I thought it overpessimistic. China need not abandon its basic cultural values and beliefs in order to industrialize and modernize. Taiwan, South Korea, Japan, Hong Kong, and Singapore had all sought to preserve their traditional values of thrift, hard work, emphasis on scholarship, and loyalty to family, clan, and the wider nation, always placing community interest above individual interest. These Confucian values had resulted in social cohesion, high savings, and investments, which led to high productivity and growth. What China needed to change was its overcentralized system of administration and the attitudes and mindset of the people, so that people would be more receptive to new ideas, whether Chinese or foreign, and be willing to test them out and adapt them to China’s circumstances.
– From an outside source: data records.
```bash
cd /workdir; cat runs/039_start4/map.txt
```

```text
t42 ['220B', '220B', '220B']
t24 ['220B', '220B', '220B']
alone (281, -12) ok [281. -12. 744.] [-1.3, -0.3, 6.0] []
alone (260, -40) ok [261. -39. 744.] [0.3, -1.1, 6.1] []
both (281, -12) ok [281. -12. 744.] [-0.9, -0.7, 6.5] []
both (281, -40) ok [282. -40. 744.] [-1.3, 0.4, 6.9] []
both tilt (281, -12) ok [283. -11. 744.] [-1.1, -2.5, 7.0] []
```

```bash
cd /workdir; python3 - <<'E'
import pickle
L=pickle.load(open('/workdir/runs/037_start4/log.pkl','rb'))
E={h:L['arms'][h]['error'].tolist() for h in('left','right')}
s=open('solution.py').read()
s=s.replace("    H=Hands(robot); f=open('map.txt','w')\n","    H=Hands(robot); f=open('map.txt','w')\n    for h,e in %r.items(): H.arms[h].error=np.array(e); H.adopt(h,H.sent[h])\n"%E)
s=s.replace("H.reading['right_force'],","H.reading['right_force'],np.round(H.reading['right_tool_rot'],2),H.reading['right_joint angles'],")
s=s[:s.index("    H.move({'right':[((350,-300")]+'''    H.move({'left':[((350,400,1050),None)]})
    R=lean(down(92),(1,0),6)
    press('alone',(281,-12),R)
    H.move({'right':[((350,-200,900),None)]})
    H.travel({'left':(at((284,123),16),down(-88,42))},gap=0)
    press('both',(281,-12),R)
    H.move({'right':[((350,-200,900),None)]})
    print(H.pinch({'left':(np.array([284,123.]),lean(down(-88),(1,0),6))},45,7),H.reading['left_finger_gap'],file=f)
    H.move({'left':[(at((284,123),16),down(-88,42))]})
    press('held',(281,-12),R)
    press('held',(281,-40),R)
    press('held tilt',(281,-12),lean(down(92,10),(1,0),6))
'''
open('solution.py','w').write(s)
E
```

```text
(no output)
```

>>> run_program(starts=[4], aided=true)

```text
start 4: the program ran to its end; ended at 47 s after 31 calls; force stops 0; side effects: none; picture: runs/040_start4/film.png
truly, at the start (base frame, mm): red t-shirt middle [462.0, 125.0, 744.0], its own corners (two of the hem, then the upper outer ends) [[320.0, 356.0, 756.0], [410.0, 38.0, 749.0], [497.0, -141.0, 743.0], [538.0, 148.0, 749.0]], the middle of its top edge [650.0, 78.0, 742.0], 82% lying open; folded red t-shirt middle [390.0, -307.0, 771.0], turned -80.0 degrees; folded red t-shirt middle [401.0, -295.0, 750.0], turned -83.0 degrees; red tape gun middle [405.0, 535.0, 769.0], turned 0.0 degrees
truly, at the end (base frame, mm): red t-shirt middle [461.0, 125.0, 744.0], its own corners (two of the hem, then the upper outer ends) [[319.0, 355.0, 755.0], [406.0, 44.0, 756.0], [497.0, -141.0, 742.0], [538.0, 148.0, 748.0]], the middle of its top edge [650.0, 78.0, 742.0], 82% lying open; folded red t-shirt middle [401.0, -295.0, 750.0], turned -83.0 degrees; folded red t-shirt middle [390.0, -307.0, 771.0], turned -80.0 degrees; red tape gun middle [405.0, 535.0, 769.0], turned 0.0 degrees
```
This the Japanese had done successfully. [Sanjeev: Amazing lecture by LKY – but the good thing is that the Chinese did listen to him and learnt]

Zhao was concerned that China’s economy was not taking off like those of the NIEs without being plagued by high inflation. I explained that this was because, unlike China, the NIEs never had to deregulate planned economies with prices for basic commodities controlled at unrealistically low levels.

He exuded the quiet confidence of a good mind that took in briefs swiftly. Unlike Hua Guofeng, he was a gentleman, not a thug. He had a pleasant manner, neither abrasive nor bossy. But one needed to be tough and ruthless to survive at the top in China, and for the China of that period he was too liberal in his approach to law and order. When we parted, I did not know that within a year he would become a nonperson.

The next day, 17 September 1988, I had my last meeting with Deng. …  I praised China’s economic progress. Yes, there had been “pretty good results” during the last decade, but good economic development had created new problems. China had to curb inflation. It was important to strengthen discipline. The central government had to exercise effective control but not contradict the opening up to the outside world. Good management was more important after opening up, otherwise there would be anarchy and “great chaos under Heaven.” China was a large country but backward in technology and even in culture. In the past decade, they had solved the problem of food and clothing. Now they wanted to reach a xiao kang (comfortably off) stage, quadrupling their 1980 per capita GDP to between US$800 and US$1,000. China had to learn from others, “including you and even South Korea.”  [Sanjeev: This speaks of the MASSIVE LEVEL OF INFLUENCE that LKY had on Deng]

I complimented him on the considerable changes in China, not only in new buildings and roads but, more importantly, in people’s thinking and attitudes. People were more critical and questioning, but optimistic. I said his 1979 visit to the United States, telecast in daily half-hour programs, had shown U.S. conditions, changing Chinese perceptions of America forever.

Deng remarked that the Americans had treated him very thoughtfully. … Deng said he dearly wanted to ensure the reunification of Taiwan with the mainland before he went to meet Karl Marx.